Wojciech Cejrowski mocno o 4 czerwca: „Należało od*** wszystkich czerwonych!” [VIDEO]

Wojciech Cejrowski. Foto: PAP
Wojciech Cejrowski. Foto: PAP
REKLAMA

W odcinku studia „Dziki Zachód” – emitowanego w Radiu Wnet – Wojciech Cejrowski mówił o trwających od kilku dni obchodach „odzyskania wolności” dnia 4 czerwca. Zanany podróżnik przyznał, że wówczas był zaangażowany w kampanię, lecz nie wiedział tego, o czym wie dziś.

Kiedy studiowałem krótko w Warszawie na socjologii, to jednym z wykładowców był Andrzej Celiński. On był powszechnie znany pośród tych studentów, którzy się interesowali działalnością opozycyjną. Miał związki z czarną 10 harcerską (…) Wiedziałem, że to uczciwy gość, sekretarz osobisty Wałęsy – zaczął Cejrowski.

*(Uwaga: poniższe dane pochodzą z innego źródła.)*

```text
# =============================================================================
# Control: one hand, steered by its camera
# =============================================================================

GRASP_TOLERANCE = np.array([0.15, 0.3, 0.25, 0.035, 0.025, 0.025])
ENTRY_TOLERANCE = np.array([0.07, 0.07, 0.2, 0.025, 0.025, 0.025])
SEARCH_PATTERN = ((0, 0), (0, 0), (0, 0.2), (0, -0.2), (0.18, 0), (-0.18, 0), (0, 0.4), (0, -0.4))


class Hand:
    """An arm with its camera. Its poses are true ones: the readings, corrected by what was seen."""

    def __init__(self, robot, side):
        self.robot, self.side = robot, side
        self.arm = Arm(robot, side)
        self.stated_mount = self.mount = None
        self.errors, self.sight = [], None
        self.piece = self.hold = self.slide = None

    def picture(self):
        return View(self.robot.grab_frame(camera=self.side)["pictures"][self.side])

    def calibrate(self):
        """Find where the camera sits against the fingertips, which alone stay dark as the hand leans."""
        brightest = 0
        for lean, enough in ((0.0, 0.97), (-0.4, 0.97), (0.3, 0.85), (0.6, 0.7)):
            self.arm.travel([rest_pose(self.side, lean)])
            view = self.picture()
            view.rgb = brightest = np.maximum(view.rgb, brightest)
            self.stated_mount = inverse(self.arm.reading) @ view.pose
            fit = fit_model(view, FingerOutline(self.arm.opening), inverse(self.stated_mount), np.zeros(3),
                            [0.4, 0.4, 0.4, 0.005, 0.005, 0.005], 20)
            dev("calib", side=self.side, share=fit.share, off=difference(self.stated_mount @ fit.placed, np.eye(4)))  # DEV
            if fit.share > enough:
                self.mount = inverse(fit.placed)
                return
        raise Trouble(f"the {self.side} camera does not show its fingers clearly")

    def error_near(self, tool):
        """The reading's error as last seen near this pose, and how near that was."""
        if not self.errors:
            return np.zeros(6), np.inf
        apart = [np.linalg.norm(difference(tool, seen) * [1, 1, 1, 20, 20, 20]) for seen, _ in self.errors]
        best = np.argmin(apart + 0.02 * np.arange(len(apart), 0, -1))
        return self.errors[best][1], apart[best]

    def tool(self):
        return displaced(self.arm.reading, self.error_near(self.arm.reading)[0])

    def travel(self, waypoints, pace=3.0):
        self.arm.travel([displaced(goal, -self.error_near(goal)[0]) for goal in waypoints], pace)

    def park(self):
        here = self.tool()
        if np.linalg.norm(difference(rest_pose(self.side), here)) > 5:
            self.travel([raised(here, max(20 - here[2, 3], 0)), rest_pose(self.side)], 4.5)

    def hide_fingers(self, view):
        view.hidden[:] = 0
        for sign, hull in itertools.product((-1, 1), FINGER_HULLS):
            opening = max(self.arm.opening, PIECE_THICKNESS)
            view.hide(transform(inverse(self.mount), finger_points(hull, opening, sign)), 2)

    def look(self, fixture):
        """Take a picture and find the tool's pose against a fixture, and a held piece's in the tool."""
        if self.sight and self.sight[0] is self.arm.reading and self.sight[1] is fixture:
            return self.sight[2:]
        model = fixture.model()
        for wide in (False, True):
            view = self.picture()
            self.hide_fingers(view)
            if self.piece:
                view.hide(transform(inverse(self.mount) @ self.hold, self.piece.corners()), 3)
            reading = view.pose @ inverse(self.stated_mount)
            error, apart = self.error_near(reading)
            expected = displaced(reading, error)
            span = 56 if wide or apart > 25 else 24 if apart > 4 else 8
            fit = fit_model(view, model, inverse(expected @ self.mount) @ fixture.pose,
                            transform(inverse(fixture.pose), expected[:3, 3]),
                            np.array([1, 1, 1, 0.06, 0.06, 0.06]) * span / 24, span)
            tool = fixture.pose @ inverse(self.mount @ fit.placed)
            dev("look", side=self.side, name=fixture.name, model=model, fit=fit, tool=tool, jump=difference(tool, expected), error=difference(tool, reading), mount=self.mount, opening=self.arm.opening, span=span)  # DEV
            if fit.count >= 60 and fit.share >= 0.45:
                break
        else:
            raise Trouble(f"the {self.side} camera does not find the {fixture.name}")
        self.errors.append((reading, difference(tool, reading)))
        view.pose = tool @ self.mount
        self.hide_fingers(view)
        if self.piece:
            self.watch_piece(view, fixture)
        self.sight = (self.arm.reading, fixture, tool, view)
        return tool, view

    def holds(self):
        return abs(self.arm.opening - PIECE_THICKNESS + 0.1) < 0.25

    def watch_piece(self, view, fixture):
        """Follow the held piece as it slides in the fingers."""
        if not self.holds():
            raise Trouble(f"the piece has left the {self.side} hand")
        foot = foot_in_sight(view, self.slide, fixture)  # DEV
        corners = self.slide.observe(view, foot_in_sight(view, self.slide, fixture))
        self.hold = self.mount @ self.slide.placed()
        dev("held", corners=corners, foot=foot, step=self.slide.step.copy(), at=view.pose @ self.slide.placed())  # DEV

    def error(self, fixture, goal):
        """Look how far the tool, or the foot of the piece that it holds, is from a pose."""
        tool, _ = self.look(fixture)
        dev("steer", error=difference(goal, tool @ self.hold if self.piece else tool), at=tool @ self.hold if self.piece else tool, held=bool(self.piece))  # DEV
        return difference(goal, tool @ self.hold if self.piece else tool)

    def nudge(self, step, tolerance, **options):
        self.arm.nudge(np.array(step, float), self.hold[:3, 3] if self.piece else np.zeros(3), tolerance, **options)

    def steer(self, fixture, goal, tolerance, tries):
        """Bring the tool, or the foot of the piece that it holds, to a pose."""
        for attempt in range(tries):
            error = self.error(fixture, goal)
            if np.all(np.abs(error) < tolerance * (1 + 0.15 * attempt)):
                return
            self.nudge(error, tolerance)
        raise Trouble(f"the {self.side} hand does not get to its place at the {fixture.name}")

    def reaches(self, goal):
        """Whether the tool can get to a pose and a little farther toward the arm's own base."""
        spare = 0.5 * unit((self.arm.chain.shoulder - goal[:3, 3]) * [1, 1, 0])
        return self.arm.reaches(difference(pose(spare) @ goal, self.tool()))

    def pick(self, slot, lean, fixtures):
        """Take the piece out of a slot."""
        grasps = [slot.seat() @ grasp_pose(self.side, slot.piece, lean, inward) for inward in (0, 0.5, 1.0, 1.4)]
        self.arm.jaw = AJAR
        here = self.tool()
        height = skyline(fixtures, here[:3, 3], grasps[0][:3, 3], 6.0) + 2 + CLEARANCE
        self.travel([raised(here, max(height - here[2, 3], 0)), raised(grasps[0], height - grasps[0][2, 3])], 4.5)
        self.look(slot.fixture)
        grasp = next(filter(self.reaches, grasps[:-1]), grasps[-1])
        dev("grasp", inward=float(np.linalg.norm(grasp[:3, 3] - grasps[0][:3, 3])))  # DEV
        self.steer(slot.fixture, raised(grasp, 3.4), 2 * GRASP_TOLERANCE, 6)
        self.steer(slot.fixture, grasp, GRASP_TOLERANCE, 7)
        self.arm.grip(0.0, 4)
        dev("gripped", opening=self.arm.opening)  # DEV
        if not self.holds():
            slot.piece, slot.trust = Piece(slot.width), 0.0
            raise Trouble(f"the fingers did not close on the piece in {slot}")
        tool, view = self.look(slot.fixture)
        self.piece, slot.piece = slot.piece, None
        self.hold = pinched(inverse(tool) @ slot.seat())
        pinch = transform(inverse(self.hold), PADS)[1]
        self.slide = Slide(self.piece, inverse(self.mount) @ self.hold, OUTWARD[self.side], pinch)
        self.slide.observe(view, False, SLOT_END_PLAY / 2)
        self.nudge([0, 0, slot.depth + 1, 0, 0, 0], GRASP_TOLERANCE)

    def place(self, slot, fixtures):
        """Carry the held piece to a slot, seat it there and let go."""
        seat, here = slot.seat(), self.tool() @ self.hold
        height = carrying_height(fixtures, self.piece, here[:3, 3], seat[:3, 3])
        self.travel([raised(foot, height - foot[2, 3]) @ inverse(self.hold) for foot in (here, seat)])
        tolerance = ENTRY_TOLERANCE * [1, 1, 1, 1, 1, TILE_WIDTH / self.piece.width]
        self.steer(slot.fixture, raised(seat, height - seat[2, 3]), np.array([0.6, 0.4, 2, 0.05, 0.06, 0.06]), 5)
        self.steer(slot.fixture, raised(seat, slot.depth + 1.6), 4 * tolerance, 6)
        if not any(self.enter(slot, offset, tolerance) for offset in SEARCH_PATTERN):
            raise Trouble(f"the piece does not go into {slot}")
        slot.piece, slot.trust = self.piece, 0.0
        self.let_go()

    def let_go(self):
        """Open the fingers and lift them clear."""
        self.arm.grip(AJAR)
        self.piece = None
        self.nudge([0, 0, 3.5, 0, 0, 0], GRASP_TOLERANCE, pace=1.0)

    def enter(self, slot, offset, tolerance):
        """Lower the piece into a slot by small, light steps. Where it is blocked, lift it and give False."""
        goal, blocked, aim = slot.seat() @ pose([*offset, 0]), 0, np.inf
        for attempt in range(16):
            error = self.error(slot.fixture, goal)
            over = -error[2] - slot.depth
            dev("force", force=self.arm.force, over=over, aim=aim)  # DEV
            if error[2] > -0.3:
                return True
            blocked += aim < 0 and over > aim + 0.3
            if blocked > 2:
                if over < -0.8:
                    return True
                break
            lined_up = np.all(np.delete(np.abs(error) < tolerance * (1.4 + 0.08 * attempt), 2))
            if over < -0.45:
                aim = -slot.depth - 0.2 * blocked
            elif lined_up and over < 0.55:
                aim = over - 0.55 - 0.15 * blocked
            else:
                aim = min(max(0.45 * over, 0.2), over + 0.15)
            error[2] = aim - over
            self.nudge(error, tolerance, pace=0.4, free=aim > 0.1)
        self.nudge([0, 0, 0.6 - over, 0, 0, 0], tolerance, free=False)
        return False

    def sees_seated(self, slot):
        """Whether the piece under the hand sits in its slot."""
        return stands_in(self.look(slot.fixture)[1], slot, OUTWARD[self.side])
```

Kiedy nastał 1989 rok ja byłem w Ameryce, przyjechałem na te wybory – cały okrągły stół mnie ominął. Celiński miał kampanię w okolicach Płocka. Ja ten teren znałem, bo miałem trochę krewnych, jak powiedział, że trzeba kleić plakaty, no to się zgłosiłem i to zrobiłem. (…) Kleiłem te plakaty, jak mnie partyjniacy wyrzucali, to potrafiłem ich nastraszyć, że Solidarność ich powiesi na latarniach – kontynuował.

REKLAMA

Wtedy należało oderżnąć wszystkich czerwonych od wszystkich stołków, zrobić im banicję na przyszłość. Służyliście zdrajcom, poprzedniemu systemowi, w nowym systemie nie będziecie mieli żadnych praw poza podstawowymi. Czyli możesz sobie sam założyć biznes, ale nie możesz nic kupować żadnej SSP, piastować żadnego stanowiska państwowego – dodawał.

Można było wtedy to załatwić, bo oni byli w defensywie, ale przecież przy okrągłym stole i przy wódce w Magdalence, wszystkie te Bolki pozałatwiały inaczej, bo się bały własnych teczek. Celiński mnie oszukał (…) Jak zasiadł ten parlament to głosami m.in. Celińskiego Jaruzelski został wybrany na pierwszego Prezydenta „Wolnej Polski” – przypomniał znany podróżnik.

Cejrowski opowiedział też anegdotę o spotkaniu z Celińskim na parkingu, podczas którego zapytał go o to dlaczego to zrobił. – No Wojtek, tak trzeba było zrobić. Rozumiesz – miał powiedzieć mu Celiński. – Nie zrozumiałem, dopiero jak się do SLD zapisał to wszystko zrozumiałem. Okropnie nas wtedy zrobili – dodawał.